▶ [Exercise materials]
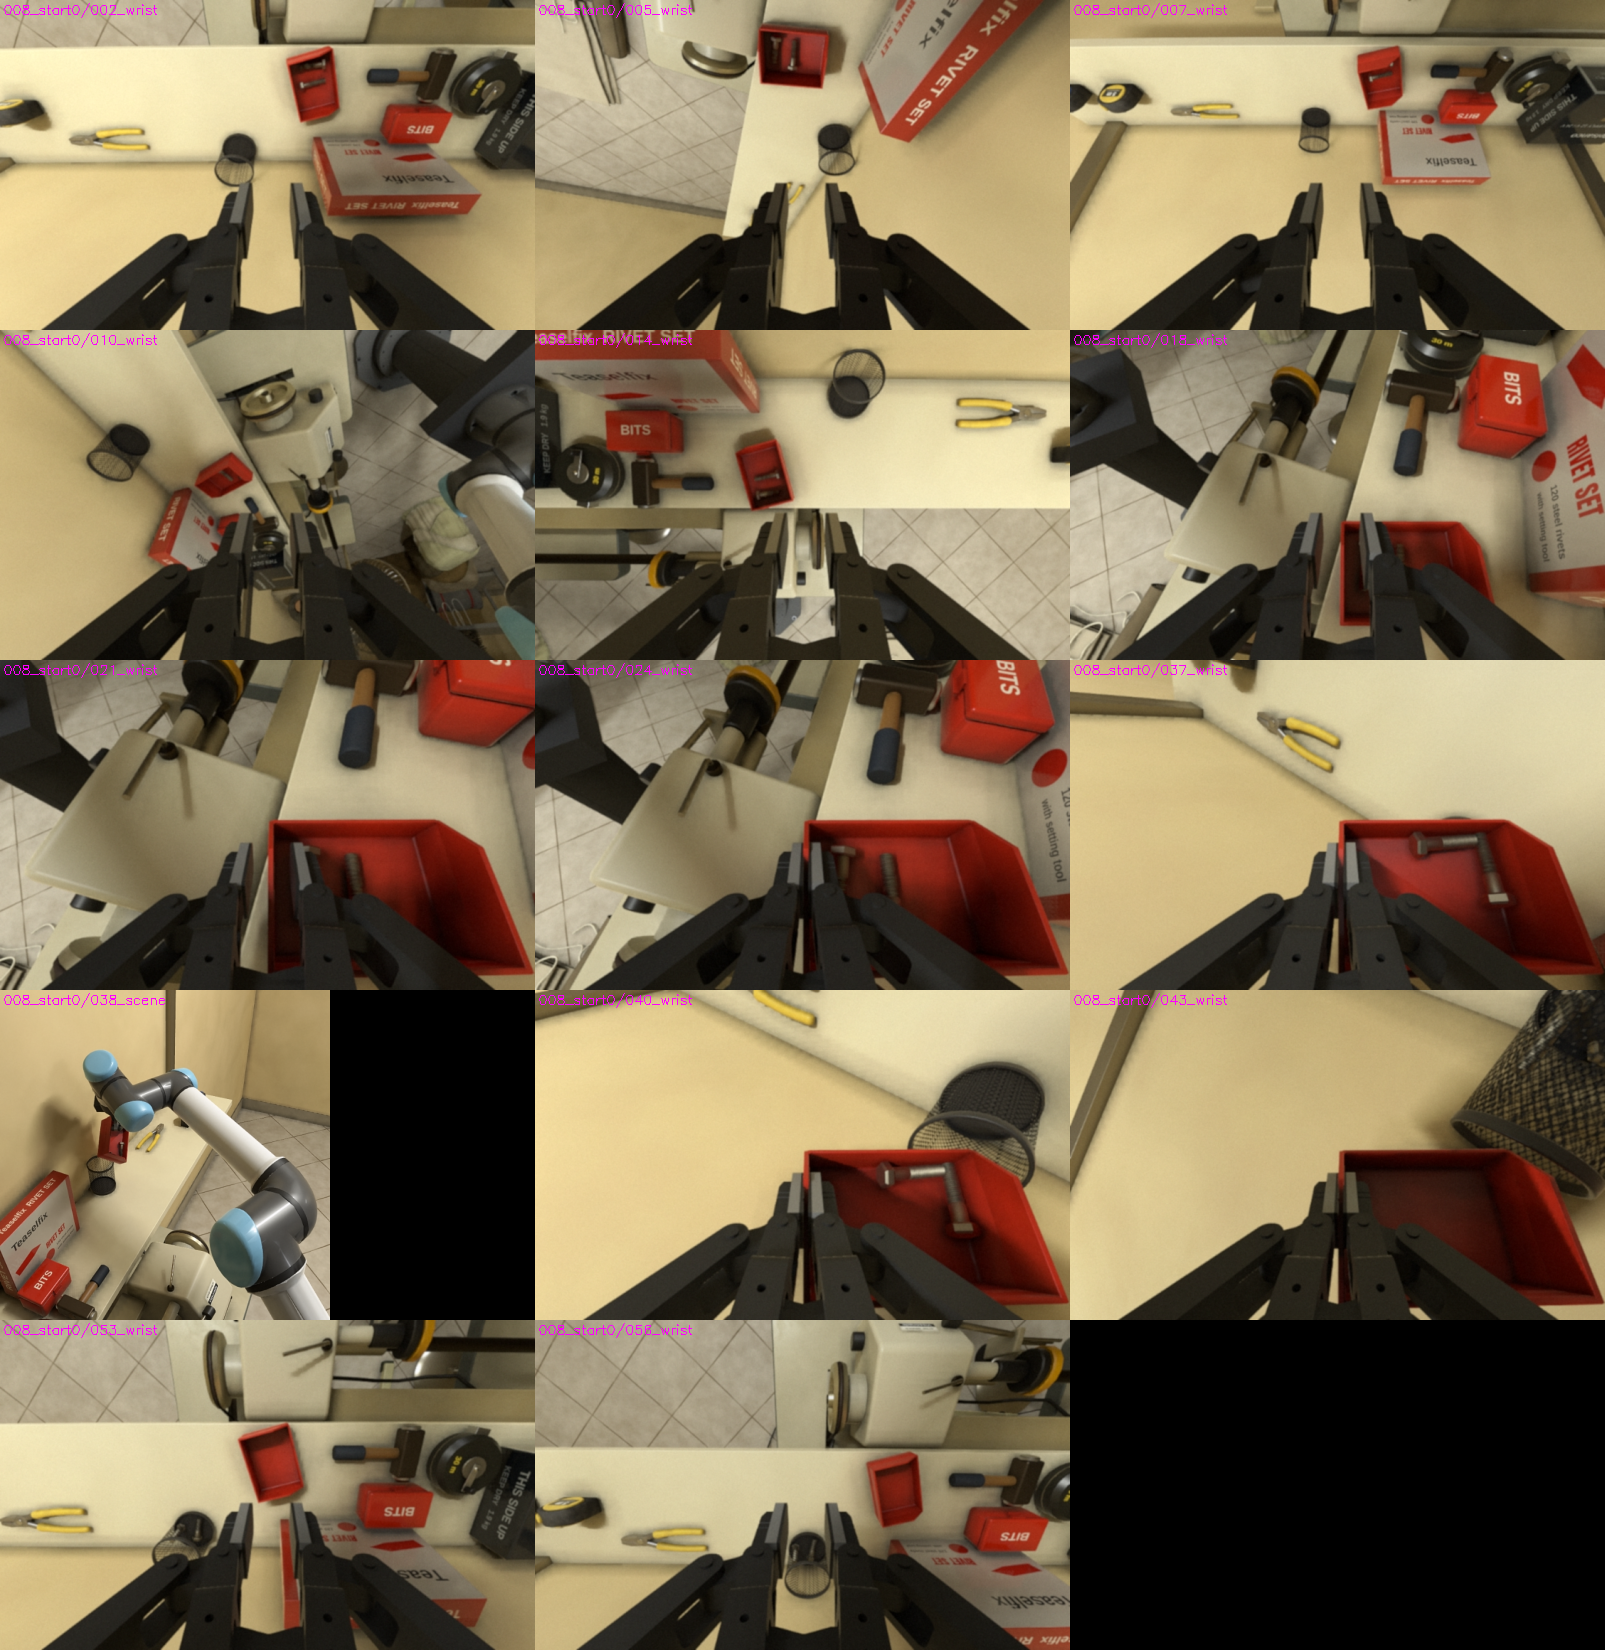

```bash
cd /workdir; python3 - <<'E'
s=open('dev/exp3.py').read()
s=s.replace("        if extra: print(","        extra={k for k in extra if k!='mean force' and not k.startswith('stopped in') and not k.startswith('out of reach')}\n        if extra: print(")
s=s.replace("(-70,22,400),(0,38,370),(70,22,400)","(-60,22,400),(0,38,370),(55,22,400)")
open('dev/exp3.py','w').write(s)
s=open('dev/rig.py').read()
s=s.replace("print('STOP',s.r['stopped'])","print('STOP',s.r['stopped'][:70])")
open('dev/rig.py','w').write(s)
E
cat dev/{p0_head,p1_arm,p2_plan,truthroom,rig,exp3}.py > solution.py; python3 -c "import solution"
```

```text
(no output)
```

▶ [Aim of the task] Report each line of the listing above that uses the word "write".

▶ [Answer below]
open('dev/exp3.py','w').write(s)
open('dev/rig.py','w').write(s)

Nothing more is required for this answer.